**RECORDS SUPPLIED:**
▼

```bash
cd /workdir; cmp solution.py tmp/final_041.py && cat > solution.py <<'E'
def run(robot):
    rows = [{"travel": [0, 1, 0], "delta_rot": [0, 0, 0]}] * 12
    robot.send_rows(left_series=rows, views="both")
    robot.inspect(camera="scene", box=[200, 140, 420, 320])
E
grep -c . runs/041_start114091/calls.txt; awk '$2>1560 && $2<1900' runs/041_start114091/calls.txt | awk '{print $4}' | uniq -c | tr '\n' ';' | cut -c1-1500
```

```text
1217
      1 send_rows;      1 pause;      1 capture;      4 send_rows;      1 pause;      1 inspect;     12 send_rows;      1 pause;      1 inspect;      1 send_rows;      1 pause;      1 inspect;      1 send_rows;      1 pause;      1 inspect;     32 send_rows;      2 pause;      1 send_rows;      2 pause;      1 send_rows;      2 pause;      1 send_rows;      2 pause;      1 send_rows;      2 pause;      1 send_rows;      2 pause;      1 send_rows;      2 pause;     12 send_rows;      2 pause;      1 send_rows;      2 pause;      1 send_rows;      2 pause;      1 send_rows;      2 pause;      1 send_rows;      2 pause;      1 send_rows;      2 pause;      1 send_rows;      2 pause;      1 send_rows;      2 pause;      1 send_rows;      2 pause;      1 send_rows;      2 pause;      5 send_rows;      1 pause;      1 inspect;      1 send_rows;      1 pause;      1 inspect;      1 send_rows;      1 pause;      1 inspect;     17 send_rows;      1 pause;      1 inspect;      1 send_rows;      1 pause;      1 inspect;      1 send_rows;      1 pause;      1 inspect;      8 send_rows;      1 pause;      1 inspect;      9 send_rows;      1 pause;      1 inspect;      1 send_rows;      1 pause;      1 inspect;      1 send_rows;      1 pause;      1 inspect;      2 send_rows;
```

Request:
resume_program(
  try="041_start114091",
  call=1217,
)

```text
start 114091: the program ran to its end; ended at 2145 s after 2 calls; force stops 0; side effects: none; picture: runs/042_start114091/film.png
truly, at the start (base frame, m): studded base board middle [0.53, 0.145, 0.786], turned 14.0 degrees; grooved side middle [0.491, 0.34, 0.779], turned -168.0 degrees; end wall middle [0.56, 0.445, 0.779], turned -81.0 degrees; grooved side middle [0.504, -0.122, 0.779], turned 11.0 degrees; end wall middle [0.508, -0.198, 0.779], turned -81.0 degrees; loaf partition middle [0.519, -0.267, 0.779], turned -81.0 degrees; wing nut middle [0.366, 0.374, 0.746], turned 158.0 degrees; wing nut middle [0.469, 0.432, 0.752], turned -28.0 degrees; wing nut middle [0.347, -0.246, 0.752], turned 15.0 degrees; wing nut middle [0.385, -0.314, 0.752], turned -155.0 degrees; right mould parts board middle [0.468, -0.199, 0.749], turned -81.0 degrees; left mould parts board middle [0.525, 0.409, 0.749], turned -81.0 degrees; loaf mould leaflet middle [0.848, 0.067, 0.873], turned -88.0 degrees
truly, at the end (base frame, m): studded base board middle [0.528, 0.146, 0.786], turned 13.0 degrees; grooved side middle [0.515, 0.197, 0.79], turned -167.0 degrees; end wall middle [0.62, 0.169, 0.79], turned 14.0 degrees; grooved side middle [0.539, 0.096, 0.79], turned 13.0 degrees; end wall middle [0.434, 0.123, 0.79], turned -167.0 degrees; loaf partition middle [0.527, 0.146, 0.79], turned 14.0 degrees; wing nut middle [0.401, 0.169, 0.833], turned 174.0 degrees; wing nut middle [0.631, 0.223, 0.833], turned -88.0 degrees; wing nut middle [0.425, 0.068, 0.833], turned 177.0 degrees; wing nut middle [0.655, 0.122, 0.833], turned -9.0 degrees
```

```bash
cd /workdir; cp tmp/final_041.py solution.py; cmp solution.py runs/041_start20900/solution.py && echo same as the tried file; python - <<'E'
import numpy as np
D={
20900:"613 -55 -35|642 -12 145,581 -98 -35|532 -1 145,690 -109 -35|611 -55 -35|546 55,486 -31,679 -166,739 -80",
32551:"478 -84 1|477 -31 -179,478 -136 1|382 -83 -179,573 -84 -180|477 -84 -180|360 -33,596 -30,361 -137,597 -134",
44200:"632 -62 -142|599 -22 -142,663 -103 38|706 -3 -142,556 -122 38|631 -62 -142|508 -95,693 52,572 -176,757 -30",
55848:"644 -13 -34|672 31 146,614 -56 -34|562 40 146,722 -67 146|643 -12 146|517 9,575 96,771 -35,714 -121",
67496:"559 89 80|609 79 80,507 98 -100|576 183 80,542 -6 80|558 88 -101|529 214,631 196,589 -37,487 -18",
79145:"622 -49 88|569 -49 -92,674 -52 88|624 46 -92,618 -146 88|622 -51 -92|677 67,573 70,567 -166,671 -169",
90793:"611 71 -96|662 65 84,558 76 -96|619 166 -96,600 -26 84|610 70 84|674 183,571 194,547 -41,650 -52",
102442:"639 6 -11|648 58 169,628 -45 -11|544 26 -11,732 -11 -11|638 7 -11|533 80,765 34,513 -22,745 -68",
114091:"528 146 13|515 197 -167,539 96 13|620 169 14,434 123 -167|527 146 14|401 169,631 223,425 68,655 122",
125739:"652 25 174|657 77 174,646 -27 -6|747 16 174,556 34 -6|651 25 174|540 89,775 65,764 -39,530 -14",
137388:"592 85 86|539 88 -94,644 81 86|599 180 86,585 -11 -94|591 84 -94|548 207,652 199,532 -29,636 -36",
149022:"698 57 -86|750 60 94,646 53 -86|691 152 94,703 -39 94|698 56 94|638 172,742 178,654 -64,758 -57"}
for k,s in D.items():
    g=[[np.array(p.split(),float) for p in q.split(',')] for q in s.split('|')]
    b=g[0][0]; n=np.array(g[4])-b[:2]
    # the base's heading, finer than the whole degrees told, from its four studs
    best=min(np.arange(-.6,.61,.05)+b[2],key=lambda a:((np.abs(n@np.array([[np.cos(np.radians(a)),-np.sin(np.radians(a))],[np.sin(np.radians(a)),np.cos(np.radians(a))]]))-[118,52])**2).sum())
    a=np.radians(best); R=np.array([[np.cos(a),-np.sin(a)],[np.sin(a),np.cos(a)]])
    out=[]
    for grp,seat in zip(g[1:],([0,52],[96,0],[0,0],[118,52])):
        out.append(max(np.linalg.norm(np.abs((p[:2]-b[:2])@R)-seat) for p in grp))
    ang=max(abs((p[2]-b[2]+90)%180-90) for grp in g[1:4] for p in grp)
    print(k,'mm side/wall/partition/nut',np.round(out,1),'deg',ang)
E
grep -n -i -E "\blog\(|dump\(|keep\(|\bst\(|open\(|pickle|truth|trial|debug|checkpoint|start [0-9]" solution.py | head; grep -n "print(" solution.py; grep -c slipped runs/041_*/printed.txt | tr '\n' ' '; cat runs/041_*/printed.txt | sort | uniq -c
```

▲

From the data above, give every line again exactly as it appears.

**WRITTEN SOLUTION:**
```bash
cd /workdir; cmp solution.py tmp/final_041.py && cat > solution.py <<'E'
def run(robot):
    rows = [{"travel": [0, 1, 0], "delta_rot": [0, 0, 0]}] * 12
    robot.send_rows(left_series=rows, views="both")
    robot.inspect(camera="scene", box=[200, 140, 420, 320])
E
grep -c . runs/041_start114091/calls.txt; awk '$2>1560 && $2<1900' runs/041_start114091/calls.txt | awk '{print $4}' | uniq -c | tr '\n' ';' | cut -c1-1500
```

```text
1217
      1 send_rows;      1 pause;      1 capture;      4 send_rows;      1 pause;      1 inspect;     12 send_rows;      1 pause;      1 inspect;      1 send_rows;      1 pause;      1 inspect;      1 send_rows;      1 pause;      1 inspect;     32 send_rows;      2 pause;      1 send_rows;      2 pause;      1 send_rows;      2 pause;      1 send_rows;      2 pause;      1 send_rows;      2 pause;      1 send_rows;      2 pause;      1 send_rows;      2 pause;     12 send_rows;      2 pause;      1 send_rows;      2 pause;      1 send_rows;      2 pause;      1 send_rows;      2 pause;      1 send_rows;      2 pause;      1 send_rows;      2 pause;      1 send_rows;      2 pause;      1 send_rows;      2 pause;      1 send_rows;      2 pause;      1 send_rows;      2 pause;      5 send_rows;      1 pause;      1 inspect;      1 send_rows;      1 pause;      1 inspect;      1 send_rows;      1 pause;      1 inspect;     17 send_rows;      1 pause;      1 inspect;      1 send_rows;      1 pause;      1 inspect;      1 send_rows;      1 pause;      1 inspect;      8 send_rows;      1 pause;      1 inspect;      9 send_rows;      1 pause;      1 inspect;      1 send_rows;      1 pause;      1 inspect;      1 send_rows;      1 pause;      1 inspect;      2 send_rows;
```

Request:
resume_program(
  try="041_start114091",
  call=1217,
)

```text
start 114091: the program ran to its end; ended at 2145 s after 2 calls; force stops 0; side effects: none; picture: runs/042_start114091/film.png
truly, at the start (base frame, m): studded base board middle [0.53, 0.145, 0.786], turned 14.0 degrees; grooved side middle [0.491, 0.34, 0.779], turned -168.0 degrees; end wall middle [0.56, 0.445, 0.779], turned -81.0 degrees; grooved side middle [0.504, -0.122, 0.779], turned 11.0 degrees; end wall middle [0.508, -0.198, 0.779], turned -81.0 degrees; loaf partition middle [0.519, -0.267, 0.779], turned -81.0 degrees; wing nut middle [0.366, 0.374, 0.746], turned 158.0 degrees; wing nut middle [0.469, 0.432, 0.752], turned -28.0 degrees; wing nut middle [0.347, -0.246, 0.752], turned 15.0 degrees; wing nut middle [0.385, -0.314, 0.752], turned -155.0 degrees; right mould parts board middle [0.468, -0.199, 0.749], turned -81.0 degrees; left mould parts board middle [0.525, 0.409, 0.749], turned -81.0 degrees; loaf mould leaflet middle [0.848, 0.067, 0.873], turned -88.0 degrees
truly, at the end (base frame, m): studded base board middle [0.528, 0.146, 0.786], turned 13.0 degrees; grooved side middle [0.515, 0.197, 0.79], turned -167.0 degrees; end wall middle [0.62, 0.169, 0.79], turned 14.0 degrees; grooved side middle [0.539, 0.096, 0.79], turned 13.0 degrees; end wall middle [0.434, 0.123, 0.79], turned -167.0 degrees; loaf partition middle [0.527, 0.146, 0.79], turned 14.0 degrees; wing nut middle [0.401, 0.169, 0.833], turned 174.0 degrees; wing nut middle [0.631, 0.223, 0.833], turned -88.0 degrees; wing nut middle [0.425, 0.068, 0.833], turned 177.0 degrees; wing nut middle [0.655, 0.122, 0.833], turned -9.0 degrees
```

```bash
cd /workdir; cp tmp/final_041.py solution.py; cmp solution.py runs/041_start20900/solution.py && echo same as the tried file; python - <<'E'
import numpy as np
D={
20900:"613 -55 -35|642 -12 145,581 -98 -35|532 -1 145,690 -109 -35|611 -55 -35|546 55,486 -31,679 -166,739 -80",
32551:"478 -84 1|477 -31 -179,478 -136 1|382 -83 -179,573 -84 -180|477 -84 -180|360 -33,596 -30,361 -137,597 -134",
44200:"632 -62 -142|599 -22 -142,663 -103 38|706 -3 -142,556 -122 38|631 -62 -142|508 -95,693 52,572 -176,757 -30",
55848:"644 -13 -34|672 31 146,614 -56 -34|562 40 146,722 -67 146|643 -12 146|517 9,575 96,771 -35,714 -121",
67496:"559 89 80|609 79 80,507 98 -100|576 183 80,542 -6 80|558 88 -101|529 214,631 196,589 -37,487 -18",
79145:"622 -49 88|569 -49 -92,674 -52 88|624 46 -92,618 -146 88|622 -51 -92|677 67,573 70,567 -166,671 -169",
90793:"611 71 -96|662 65 84,558 76 -96|619 166 -96,600 -26 84|610 70 84|674 183,571 194,547 -41,650 -52",
102442:"639 6 -11|648 58 169,628 -45 -11|544 26 -11,732 -11 -11|638 7 -11|533 80,765 34,513 -22,745 -68",
114091:"528 146 13|515 197 -167,539 96 13|620 169 14,434 123 -167|527 146 14|401 169,631 223,425 68,655 122",
125739:"652 25 174|657 77 174,646 -27 -6|747 16 174,556 34 -6|651 25 174|540 89,775 65,764 -39,530 -14",
137388:"592 85 86|539 88 -94,644 81 86|599 180 86,585 -11 -94|591 84 -94|548 207,652 199,532 -29,636 -36",
149022:"698 57 -86|750 60 94,646 53 -86|691 152 94,703 -39 94|698 56 94|638 172,742 178,654 -64,758 -57"}
for k,s in D.items():
    g=[[np.array(p.split(),float) for p in q.split(',')] for q in s.split('|')]
    b=g[0][0]; n=np.array(g[4])-b[:2]
    # the base's heading, finer than the whole degrees told, from its four studs
    best=min(np.arange(-.6,.61,.05)+b[2],key=lambda a:((np.abs(n@np.array([[np.cos(np.radians(a)),-np.sin(np.radians(a))],[np.sin(np.radians(a)),np.cos(np.radians(a))]]))-[118,52])**2).sum())
    a=np.radians(best); R=np.array([[np.cos(a),-np.sin(a)],[np.sin(a),np.cos(a)]])
    out=[]
    for grp,seat in zip(g[1:],([0,52],[96,0],[0,0],[118,52])):
        out.append(max(np.linalg.norm(np.abs((p[:2]-b[:2])@R)-seat) for p in grp))
    ang=max(abs((p[2]-b[2]+90)%180-90) for grp in g[1:4] for p in grp)
    print(k,'mm side/wall/partition/nut',np.round(out,1),'deg',ang)
E
grep -n -i -E "\blog\(|dump\(|keep\(|\bst\(|open\(|pickle|truth|trial|debug|checkpoint|start [0-9]" solution.py | head; grep -n "print(" solution.py; grep -c slipped runs/041_*/printed.txt | tr '\n' ' '; cat runs/041_*/printed.txt | sort | uniq -c
```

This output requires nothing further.